Taddy po świetnym starcie w pierwszym wyścigu szczepił się z Jonnym Walkerem i przez prawie okrążenie byli zakleszczeni między swoimi motocyklami. Wyścig przerwano. Po powtórzeniu wyścigu pokonał Billy’ego Bolta, co wydarzyło się ostatnio dwa lata temu i także na Węgrzech.
W drugim wyścigu, z odwróconą kolejnością, Polak zaraz po starcie próbował dobić się do czołówki, ale korki mu to uniemożliwiły. Dokonał tego na drugim okrążeniu i objął prowadzenie. W połowie wyścigu został wyprzedzony przez Bolta i Walkera, ale w końcówce znowu odpalił. Wyprzedził Walkera, ale minął szachownicę minął tylko 0,1 sek szybciej niż Brytyjczyk i dwie sekundy za Billym.

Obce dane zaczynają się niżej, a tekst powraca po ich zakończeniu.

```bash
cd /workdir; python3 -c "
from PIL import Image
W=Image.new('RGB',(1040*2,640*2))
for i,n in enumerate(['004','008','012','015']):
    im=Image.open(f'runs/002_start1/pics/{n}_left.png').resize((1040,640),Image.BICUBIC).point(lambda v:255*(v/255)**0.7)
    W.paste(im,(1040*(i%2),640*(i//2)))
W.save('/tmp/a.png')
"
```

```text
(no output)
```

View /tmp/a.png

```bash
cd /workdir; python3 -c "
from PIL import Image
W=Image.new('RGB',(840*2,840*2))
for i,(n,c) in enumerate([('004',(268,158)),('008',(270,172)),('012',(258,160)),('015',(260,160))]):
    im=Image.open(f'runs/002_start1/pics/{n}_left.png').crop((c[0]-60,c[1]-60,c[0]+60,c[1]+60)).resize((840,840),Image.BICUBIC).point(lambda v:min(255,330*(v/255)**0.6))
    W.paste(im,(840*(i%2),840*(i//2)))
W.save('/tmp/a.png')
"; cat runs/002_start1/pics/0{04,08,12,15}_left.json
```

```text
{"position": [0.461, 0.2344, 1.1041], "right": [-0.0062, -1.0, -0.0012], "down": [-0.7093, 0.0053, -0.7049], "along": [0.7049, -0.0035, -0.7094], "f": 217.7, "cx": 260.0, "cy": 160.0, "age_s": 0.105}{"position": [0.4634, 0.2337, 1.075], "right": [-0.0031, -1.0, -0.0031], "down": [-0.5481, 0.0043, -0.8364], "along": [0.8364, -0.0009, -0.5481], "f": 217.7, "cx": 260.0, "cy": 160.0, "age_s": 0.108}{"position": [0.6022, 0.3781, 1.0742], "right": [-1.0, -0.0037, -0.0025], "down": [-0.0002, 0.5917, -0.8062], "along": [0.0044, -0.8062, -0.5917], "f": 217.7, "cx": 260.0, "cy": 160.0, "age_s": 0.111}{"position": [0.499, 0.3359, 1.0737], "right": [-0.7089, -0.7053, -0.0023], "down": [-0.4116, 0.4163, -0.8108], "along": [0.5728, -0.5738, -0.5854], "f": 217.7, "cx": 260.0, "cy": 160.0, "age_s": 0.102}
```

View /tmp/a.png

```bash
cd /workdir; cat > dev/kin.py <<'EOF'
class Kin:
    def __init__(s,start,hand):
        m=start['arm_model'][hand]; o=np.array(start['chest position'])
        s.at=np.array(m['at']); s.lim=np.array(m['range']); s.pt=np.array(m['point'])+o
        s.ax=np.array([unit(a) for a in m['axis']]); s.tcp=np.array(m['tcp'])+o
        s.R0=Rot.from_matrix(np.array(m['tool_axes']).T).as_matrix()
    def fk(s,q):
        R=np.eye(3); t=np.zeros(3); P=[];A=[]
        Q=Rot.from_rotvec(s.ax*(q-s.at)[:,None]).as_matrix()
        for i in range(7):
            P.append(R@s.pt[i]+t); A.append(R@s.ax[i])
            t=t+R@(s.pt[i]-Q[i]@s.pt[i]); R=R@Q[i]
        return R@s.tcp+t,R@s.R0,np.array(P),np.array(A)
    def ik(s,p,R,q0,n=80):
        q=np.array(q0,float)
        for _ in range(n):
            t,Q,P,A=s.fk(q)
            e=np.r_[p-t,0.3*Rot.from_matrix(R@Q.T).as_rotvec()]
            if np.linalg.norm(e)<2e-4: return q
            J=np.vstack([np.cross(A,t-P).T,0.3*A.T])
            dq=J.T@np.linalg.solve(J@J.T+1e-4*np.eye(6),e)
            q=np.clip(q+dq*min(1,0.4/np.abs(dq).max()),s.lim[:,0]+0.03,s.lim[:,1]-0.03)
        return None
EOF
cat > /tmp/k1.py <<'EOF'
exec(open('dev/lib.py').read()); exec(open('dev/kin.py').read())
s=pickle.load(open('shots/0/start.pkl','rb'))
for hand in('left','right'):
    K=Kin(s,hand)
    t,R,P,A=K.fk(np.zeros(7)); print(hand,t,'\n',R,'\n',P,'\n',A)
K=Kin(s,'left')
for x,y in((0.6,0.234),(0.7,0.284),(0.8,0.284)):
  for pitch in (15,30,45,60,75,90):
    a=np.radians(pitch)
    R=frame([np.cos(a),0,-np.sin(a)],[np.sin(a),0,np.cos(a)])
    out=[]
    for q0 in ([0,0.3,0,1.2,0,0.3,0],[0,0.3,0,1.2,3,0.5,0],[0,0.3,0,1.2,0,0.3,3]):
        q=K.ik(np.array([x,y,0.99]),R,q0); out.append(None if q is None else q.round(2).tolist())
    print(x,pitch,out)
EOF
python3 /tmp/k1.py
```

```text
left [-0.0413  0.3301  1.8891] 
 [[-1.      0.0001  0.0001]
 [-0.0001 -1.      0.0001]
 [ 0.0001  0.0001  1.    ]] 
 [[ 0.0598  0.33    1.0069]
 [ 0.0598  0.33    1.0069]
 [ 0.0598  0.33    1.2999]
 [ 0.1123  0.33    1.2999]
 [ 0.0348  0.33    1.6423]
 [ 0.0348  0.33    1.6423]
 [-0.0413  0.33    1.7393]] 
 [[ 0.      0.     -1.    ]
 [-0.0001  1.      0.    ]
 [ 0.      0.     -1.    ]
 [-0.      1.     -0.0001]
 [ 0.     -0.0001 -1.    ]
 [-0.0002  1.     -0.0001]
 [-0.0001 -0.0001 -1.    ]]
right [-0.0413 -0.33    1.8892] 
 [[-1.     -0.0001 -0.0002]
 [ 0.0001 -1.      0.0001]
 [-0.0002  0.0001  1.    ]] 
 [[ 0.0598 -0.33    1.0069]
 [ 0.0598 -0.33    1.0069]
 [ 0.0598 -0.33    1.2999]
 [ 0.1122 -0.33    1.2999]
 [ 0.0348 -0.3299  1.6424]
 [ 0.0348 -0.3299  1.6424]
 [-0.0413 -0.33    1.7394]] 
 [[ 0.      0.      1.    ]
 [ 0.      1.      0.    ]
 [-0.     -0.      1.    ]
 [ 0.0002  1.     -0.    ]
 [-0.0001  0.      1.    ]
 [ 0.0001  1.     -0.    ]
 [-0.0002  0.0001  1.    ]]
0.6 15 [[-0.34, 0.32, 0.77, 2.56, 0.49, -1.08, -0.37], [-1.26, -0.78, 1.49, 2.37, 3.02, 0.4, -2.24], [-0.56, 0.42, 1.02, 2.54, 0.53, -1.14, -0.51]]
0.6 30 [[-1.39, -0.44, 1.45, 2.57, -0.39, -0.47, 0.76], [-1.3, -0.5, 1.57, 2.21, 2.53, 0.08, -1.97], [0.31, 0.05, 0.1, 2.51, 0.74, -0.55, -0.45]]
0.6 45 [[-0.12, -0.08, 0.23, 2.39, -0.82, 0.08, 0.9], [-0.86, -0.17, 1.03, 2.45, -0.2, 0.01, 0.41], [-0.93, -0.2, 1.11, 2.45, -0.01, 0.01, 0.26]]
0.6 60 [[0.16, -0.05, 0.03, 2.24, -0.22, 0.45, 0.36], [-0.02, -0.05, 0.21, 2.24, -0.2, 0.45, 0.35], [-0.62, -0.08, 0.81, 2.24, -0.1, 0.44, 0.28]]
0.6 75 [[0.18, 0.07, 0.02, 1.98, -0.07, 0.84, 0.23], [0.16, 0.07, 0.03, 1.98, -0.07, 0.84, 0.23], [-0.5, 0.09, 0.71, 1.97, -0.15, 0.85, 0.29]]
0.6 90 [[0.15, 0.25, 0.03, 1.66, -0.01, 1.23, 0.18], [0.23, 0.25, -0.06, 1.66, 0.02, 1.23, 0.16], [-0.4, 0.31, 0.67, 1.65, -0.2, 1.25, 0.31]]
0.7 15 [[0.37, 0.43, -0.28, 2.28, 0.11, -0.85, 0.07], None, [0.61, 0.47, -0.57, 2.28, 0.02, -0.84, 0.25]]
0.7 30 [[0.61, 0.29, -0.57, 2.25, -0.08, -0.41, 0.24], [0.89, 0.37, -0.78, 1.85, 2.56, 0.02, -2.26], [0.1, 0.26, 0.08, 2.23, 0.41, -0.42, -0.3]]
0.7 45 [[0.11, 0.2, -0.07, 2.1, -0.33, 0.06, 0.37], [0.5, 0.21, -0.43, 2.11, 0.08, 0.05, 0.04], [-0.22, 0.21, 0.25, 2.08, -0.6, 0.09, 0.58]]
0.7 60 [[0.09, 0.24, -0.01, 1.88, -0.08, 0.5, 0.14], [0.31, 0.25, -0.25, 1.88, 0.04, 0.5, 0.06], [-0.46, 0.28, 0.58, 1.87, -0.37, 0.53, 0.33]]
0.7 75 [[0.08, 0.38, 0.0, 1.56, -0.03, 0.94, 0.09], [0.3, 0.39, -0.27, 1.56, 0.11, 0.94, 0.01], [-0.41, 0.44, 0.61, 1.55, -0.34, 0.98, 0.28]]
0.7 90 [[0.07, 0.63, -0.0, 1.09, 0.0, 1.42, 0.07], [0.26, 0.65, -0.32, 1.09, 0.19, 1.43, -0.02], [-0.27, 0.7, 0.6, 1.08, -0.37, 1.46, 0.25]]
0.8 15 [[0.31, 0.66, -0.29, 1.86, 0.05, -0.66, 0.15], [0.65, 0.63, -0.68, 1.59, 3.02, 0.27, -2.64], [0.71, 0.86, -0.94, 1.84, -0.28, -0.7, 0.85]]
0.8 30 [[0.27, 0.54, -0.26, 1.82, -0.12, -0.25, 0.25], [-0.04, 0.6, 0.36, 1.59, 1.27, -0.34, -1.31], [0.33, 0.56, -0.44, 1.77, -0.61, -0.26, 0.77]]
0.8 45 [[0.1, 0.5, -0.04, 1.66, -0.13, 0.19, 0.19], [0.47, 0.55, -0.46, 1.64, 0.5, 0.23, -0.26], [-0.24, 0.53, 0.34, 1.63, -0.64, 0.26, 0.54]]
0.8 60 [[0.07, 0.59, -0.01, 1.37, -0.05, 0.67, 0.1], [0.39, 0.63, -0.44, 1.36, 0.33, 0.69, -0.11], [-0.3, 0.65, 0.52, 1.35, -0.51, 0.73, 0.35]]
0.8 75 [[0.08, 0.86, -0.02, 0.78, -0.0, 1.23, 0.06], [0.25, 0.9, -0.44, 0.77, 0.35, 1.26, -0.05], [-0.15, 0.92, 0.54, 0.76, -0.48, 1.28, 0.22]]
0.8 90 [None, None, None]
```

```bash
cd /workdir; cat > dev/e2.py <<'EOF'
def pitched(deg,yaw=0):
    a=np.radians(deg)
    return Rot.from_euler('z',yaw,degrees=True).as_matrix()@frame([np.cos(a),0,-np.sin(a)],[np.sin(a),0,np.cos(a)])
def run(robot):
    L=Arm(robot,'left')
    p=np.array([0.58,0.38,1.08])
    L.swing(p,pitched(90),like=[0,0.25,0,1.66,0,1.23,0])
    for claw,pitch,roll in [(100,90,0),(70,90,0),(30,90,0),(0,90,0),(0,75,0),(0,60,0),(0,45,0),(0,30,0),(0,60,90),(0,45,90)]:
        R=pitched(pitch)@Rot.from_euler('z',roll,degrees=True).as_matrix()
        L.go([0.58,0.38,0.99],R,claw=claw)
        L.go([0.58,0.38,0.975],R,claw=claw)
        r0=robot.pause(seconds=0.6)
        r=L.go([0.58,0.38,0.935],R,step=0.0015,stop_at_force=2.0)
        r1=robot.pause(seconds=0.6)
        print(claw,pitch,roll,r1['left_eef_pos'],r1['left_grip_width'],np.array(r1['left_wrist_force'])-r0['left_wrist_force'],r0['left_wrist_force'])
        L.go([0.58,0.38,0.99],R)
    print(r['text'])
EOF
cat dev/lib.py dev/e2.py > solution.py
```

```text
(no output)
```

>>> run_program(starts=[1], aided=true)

Trzeci wyścig to pokaz góralskiego charakteru Błażusiaka. Po potężnym wypadku na starcie i salcie przez bandę na pierwszym zakręcie, ruszył w pogoń i na trzecim okrążeniu jechał tuż za czwórką liderów Bolt, Haaker, Walker, Webb. Błażusiak z każdym okrążeniem jechał coraz szybciej, miał najlepsze czasy okrążeń i to pozwoliło mu wskoczyć na trzeciej miejsce. Gdy atakował Haakera, zadusił motocykl i przez dłuższą chwilę nie mógł go odpalić. Gdy ruszył ponownie w pogoń, znów musiał uporać się najpierw z Webbem, a potem wziął się za Walkera, którego wyprzedził na ostatnim okrążeniu, ten jednak zdołał się jeszcze zrewanżować i przed samą metą odzyskać trzecią pozycję. To jednak wystarczyło, żeby Taddy zdobył drugie miejsce.
Wyniki GP Węgier
1. Billy Bolt - 60 punktów
2. Tadeusz Błażusiak - 50
3. Jonny Walker - 46
4. Colton Haaker - 45
5. Diogo Vieira - 30
6. Cody Webb - 30
7. Tim Apolle - 27
W klasyfikacji generalnej jest czwarty z dorobkiem 86 pkt. Prowadzi Bolt – 123 pkt przed Haakerem (88 pkt) i Walkerem (87 pkt.).